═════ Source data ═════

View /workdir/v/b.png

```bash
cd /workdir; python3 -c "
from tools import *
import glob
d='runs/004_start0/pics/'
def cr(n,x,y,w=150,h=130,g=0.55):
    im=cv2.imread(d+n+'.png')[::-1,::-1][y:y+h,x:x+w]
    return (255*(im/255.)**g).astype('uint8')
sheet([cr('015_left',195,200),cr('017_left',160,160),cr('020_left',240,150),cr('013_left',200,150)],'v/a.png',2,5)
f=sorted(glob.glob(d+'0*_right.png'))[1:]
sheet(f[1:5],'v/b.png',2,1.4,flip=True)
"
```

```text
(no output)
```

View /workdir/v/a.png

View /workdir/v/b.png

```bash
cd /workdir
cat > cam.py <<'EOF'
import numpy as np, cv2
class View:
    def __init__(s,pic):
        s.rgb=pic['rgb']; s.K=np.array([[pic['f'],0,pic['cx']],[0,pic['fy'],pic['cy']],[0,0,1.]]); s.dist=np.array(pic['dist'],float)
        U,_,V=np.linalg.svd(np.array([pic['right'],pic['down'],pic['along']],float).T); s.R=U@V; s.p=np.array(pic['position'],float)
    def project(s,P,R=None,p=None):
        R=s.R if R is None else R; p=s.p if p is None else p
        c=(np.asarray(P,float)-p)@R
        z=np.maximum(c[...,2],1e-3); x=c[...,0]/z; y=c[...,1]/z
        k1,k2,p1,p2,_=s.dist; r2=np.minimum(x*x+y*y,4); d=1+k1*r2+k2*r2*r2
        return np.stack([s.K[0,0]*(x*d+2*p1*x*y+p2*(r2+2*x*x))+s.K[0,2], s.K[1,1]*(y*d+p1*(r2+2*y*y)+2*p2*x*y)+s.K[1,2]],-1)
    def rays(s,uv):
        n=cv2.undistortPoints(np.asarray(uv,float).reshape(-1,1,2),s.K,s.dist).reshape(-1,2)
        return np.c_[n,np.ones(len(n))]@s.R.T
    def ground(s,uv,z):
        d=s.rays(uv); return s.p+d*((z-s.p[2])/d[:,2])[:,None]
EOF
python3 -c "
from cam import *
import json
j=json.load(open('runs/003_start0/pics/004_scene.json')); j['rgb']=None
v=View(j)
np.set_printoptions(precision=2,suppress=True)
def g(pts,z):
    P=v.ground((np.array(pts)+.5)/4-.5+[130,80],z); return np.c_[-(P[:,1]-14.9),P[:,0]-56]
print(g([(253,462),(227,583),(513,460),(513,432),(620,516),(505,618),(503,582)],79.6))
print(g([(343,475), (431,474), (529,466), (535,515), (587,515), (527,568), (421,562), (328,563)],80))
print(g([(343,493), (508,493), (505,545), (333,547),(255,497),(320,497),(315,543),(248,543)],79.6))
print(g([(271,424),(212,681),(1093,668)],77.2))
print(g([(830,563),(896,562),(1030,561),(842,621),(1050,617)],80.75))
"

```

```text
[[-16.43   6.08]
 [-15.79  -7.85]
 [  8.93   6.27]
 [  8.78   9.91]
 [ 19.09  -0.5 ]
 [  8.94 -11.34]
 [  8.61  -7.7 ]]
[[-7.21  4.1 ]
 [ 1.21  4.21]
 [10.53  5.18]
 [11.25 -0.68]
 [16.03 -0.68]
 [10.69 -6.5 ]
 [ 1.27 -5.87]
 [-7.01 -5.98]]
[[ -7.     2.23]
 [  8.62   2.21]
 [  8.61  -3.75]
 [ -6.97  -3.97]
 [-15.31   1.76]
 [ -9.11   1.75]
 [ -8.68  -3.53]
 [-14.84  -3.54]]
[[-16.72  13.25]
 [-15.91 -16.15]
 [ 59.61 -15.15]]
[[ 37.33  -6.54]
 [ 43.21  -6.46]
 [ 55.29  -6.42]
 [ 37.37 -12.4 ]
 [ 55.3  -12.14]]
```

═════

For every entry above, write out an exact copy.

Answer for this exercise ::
View /workdir/v/b.png

```bash
cd /workdir; python3 -c "
from tools import *
import glob
d='runs/004_start0/pics/'
def cr(n,x,y,w=150,h=130,g=0.55):
    im=cv2.imread(d+n+'.png')[::-1,::-1][y:y+h,x:x+w]
    return (255*(im/255.)**g).astype('uint8')
sheet([cr('015_left',195,200),cr('017_left',160,160),cr('020_left',240,150),cr('013_left',200,150)],'v/a.png',2,5)
f=sorted(glob.glob(d+'0*_right.png'))[1:]
sheet(f[1:5],'v/b.png',2,1.4,flip=True)
"
```

```text
(no output)
```

View /workdir/v/a.png

View /workdir/v/b.png

```bash
cd /workdir
cat > cam.py <<'EOF'
import numpy as np, cv2
class View:
    def __init__(s,pic):
        s.rgb=pic['rgb']; s.K=np.array([[pic['f'],0,pic['cx']],[0,pic['fy'],pic['cy']],[0,0,1.]]); s.dist=np.array(pic['dist'],float)
        U,_,V=np.linalg.svd(np.array([pic['right'],pic['down'],pic['along']],float).T); s.R=U@V; s.p=np.array(pic['position'],float)
    def project(s,P,R=None,p=None):
        R=s.R if R is None else R; p=s.p if p is None else p
        c=(np.asarray(P,float)-p)@R
        z=np.maximum(c[...,2],1e-3); x=c[...,0]/z; y=c[...,1]/z
        k1,k2,p1,p2,_=s.dist; r2=np.minimum(x*x+y*y,4); d=1+k1*r2+k2*r2*r2
        return np.stack([s.K[0,0]*(x*d+2*p1*x*y+p2*(r2+2*x*x))+s.K[0,2], s.K[1,1]*(y*d+p1*(r2+2*y*y)+2*p2*x*y)+s.K[1,2]],-1)
    def rays(s,uv):
        n=cv2.undistortPoints(np.asarray(uv,float).reshape(-1,1,2),s.K,s.dist).reshape(-1,2)
        return np.c_[n,np.ones(len(n))]@s.R.T
    def ground(s,uv,z):
        d=s.rays(uv); return s.p+d*((z-s.p[2])/d[:,2])[:,None]
EOF
python3 -c "
from cam import *
import json
j=json.load(open('runs/003_start0/pics/004_scene.json')); j['rgb']=None
v=View(j)
np.set_printoptions(precision=2,suppress=True)
def g(pts,z):
    P=v.ground((np.array(pts)+.5)/4-.5+[130,80],z); return np.c_[-(P[:,1]-14.9),P[:,0]-56]
print(g([(253,462),(227,583),(513,460),(513,432),(620,516),(505,618),(503,582)],79.6))
print(g([(343,475), (431,474), (529,466), (535,515), (587,515), (527,568), (421,562), (328,563)],80))
print(g([(343,493), (508,493), (505,545), (333,547),(255,497),(320,497),(315,543),(248,543)],79.6))
print(g([(271,424),(212,681),(1093,668)],77.2))
print(g([(830,563),(896,562),(1030,561),(842,621),(1050,617)],80.75))
"

```

```text
[[-16.43   6.08]
 [-15.79  -7.85]
 [  8.93   6.27]
 [  8.78   9.91]
 [ 19.09  -0.5 ]
 [  8.94 -11.34]
 [  8.61  -7.7 ]]
[[-7.21  4.1 ]
 [ 1.21  4.21]
 [10.53  5.18]
 [11.25 -0.68]
 [16.03 -0.68]
 [10.69 -6.5 ]
 [ 1.27 -5.87]
 [-7.01 -5.98]]
[[ -7.     2.23]
 [  8.62   2.21]
 [  8.61  -3.75]
 [ -6.97  -3.97]
 [-15.31   1.76]
 [ -9.11   1.75]
 [ -8.68  -3.53]
 [-14.84  -3.54]]
[[-16.72  13.25]
 [-15.91 -16.15]
 [ 59.61 -15.15]]
[[ 37.33  -6.54]
 [ 43.21  -6.46]
 [ 55.29  -6.42]
 [ 37.37 -12.4 ]
 [ 55.3  -12.14]]
```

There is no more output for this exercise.